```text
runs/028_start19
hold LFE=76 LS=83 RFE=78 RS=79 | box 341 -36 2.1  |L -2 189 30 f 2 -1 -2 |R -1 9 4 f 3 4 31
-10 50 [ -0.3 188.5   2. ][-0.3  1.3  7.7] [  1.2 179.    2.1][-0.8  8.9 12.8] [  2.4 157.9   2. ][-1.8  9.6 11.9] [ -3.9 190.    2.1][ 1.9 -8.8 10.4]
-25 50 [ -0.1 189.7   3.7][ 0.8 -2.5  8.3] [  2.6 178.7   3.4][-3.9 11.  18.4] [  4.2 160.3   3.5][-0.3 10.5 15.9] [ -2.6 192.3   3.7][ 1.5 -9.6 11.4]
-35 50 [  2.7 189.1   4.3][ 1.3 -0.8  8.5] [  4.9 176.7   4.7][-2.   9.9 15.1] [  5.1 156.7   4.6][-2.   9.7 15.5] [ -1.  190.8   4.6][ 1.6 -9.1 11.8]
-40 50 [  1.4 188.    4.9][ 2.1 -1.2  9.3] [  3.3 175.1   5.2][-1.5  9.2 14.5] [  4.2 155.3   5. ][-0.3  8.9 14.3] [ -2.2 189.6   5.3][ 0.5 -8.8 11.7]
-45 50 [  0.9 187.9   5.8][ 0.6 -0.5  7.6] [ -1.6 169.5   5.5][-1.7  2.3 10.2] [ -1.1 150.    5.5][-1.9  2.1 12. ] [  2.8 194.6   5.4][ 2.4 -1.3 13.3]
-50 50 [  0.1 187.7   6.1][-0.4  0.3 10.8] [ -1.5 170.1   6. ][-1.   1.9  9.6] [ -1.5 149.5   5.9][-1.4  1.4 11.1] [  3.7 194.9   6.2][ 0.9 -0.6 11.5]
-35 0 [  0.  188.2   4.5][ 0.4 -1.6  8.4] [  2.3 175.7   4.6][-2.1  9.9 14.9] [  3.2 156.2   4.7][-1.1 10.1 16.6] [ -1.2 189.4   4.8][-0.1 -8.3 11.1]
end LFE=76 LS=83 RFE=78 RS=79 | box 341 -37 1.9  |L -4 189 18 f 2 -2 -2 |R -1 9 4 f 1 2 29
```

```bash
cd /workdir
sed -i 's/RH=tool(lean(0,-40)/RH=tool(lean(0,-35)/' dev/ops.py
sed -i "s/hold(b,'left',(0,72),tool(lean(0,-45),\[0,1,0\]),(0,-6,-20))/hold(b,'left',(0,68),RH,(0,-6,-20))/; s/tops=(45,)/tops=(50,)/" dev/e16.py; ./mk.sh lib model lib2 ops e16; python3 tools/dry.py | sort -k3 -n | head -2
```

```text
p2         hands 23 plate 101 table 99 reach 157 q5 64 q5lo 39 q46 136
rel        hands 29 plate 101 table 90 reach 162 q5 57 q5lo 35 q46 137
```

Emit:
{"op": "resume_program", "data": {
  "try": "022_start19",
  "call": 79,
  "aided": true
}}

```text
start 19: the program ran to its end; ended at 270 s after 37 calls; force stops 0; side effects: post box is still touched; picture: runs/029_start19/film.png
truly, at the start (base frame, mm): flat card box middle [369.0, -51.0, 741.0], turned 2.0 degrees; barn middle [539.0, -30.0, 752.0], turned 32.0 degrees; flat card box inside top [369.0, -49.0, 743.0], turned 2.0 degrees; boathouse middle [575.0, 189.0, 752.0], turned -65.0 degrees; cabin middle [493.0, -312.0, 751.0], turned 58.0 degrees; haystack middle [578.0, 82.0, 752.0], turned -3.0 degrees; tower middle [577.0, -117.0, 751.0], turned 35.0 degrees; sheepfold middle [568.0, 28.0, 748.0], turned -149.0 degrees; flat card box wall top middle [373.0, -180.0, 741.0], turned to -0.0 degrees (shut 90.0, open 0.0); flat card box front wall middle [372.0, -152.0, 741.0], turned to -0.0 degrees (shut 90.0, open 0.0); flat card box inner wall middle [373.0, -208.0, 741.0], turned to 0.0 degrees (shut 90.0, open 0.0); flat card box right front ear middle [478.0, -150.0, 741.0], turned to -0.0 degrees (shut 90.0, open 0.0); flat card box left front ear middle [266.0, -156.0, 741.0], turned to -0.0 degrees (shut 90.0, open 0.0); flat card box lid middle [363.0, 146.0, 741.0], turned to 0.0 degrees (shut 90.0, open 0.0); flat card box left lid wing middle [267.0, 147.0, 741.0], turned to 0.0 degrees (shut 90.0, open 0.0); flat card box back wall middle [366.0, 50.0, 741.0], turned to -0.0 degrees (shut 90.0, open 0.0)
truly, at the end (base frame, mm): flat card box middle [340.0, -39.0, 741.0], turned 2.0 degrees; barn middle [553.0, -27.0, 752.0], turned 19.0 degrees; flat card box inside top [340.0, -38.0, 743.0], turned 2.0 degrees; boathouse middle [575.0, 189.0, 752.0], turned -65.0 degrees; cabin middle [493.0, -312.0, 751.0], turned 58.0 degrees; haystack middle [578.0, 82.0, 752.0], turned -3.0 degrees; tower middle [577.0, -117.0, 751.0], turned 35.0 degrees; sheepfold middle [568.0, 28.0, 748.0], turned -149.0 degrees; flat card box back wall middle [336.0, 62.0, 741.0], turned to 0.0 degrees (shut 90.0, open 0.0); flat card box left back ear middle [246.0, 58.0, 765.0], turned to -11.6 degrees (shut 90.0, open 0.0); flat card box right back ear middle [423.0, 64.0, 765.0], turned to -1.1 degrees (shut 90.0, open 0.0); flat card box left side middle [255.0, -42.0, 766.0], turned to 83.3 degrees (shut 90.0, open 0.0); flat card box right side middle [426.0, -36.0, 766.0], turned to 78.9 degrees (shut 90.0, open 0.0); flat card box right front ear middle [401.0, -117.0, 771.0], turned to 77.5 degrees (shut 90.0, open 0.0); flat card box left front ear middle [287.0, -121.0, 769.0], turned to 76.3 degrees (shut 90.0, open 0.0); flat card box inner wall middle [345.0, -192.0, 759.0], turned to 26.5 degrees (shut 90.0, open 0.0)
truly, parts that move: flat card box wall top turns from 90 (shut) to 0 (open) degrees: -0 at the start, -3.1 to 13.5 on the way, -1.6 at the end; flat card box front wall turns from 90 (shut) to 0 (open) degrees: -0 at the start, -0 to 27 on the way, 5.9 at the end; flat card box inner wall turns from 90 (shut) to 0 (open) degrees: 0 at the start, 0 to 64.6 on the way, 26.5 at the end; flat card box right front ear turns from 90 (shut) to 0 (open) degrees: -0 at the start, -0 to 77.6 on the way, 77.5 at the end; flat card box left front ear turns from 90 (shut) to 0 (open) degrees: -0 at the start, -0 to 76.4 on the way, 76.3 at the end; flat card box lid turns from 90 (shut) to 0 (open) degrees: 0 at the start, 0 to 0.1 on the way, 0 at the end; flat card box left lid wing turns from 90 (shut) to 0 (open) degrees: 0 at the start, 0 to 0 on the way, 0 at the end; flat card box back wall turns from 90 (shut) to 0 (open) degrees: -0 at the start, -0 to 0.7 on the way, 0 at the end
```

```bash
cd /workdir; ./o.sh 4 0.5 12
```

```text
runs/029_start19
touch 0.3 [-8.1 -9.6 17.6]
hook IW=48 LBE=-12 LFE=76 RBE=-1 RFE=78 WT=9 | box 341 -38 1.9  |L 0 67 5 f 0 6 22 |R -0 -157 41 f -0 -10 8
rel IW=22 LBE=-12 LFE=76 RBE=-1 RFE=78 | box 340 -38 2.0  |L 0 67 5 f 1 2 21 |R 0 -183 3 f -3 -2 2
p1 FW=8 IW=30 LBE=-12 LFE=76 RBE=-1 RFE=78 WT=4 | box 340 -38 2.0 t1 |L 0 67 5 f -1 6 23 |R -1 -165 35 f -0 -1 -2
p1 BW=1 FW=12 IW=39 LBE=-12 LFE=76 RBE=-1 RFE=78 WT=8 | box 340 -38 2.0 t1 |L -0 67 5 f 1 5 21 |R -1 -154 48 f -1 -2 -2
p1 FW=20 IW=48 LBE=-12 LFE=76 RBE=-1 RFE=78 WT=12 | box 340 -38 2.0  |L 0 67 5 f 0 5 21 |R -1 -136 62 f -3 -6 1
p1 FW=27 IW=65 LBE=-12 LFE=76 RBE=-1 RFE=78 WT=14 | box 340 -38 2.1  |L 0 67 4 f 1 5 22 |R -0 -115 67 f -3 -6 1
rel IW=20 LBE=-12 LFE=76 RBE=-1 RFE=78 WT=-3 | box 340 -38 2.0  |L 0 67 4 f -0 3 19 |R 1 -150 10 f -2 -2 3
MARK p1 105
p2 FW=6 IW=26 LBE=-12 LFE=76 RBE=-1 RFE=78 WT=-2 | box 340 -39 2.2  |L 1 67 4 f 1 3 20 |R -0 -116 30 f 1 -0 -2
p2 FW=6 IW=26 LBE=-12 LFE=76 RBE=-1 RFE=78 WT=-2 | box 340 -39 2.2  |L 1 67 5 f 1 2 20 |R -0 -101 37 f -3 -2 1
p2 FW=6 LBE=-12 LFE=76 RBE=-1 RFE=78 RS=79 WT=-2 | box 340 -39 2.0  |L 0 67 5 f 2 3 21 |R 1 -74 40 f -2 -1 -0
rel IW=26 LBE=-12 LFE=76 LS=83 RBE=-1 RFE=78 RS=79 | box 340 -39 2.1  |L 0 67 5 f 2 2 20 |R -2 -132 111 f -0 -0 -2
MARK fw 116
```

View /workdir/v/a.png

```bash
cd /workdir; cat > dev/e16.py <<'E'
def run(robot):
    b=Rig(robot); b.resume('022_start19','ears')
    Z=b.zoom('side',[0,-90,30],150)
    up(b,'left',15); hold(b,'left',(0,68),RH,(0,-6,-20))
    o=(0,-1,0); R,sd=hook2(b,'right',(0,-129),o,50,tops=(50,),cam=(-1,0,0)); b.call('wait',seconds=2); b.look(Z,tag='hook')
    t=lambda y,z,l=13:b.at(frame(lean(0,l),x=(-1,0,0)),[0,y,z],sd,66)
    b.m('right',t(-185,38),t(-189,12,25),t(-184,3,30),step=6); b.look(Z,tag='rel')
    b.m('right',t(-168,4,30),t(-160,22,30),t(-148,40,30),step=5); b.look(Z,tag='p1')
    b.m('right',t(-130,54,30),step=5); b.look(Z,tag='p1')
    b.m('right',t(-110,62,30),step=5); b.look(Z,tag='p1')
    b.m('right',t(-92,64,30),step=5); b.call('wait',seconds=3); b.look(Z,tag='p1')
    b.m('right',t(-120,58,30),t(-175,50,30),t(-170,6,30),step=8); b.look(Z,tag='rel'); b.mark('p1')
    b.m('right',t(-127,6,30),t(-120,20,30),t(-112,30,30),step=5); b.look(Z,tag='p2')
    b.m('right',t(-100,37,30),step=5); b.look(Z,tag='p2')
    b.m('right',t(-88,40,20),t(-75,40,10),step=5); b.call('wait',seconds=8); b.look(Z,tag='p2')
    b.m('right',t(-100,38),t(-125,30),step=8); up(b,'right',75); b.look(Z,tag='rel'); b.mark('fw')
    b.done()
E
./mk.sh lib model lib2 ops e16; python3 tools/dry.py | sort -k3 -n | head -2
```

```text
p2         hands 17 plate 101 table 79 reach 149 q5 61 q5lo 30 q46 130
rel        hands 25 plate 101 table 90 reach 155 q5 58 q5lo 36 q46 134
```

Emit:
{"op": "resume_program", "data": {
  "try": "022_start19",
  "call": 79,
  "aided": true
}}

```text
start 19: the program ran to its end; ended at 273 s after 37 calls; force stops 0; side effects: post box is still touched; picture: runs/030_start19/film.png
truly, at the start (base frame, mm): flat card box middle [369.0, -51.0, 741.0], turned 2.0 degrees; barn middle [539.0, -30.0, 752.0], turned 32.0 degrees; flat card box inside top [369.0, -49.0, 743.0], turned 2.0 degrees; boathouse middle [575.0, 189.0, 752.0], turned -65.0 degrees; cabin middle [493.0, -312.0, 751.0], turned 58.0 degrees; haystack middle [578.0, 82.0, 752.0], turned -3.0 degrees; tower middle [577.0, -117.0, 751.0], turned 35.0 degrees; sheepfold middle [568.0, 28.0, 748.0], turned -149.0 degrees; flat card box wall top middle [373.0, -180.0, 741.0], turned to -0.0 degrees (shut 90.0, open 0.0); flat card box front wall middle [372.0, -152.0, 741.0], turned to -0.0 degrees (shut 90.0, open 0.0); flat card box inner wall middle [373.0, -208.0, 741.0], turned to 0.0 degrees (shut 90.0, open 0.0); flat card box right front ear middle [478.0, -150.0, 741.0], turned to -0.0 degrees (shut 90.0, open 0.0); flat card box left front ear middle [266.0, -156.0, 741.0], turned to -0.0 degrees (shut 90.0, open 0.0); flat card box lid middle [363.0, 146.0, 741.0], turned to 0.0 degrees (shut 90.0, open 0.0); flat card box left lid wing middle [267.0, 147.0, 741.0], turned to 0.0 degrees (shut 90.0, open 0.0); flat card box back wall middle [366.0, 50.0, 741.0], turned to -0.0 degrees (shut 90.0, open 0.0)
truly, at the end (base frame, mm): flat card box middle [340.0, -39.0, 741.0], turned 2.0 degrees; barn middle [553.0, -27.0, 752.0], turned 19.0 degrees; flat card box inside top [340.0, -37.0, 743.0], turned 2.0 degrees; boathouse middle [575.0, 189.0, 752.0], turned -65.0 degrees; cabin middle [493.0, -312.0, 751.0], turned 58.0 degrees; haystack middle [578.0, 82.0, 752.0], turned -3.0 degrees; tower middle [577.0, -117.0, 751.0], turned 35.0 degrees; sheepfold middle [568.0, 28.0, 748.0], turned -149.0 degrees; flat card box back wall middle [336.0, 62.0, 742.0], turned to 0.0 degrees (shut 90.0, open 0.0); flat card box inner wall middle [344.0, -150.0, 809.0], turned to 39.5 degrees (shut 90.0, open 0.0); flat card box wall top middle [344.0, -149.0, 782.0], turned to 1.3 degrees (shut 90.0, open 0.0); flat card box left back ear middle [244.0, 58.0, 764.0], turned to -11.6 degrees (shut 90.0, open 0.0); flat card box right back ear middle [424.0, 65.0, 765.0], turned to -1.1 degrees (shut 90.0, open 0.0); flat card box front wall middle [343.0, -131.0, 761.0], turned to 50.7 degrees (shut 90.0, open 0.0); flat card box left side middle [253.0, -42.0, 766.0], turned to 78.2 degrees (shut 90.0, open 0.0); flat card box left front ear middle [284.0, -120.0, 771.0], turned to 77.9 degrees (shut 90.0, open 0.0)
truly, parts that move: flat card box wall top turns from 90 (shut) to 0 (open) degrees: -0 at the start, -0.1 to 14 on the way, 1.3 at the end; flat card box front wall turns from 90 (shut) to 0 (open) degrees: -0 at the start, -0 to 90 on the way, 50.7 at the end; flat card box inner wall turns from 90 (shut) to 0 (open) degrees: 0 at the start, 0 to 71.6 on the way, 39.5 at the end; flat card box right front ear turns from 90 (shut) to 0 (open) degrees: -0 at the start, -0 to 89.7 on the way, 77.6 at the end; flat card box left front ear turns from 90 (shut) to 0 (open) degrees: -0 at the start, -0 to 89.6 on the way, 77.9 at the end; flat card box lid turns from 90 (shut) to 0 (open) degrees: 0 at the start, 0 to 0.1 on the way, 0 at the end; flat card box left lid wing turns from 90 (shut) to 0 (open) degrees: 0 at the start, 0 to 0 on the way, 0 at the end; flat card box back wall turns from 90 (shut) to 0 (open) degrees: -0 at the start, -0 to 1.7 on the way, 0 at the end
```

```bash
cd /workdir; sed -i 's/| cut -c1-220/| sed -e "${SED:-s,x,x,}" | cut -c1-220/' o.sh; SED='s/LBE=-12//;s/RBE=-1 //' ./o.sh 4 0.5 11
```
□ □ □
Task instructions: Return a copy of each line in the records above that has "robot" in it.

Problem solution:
def run(robot):
    b=Rig(robot); b.resume('022_start19','ears')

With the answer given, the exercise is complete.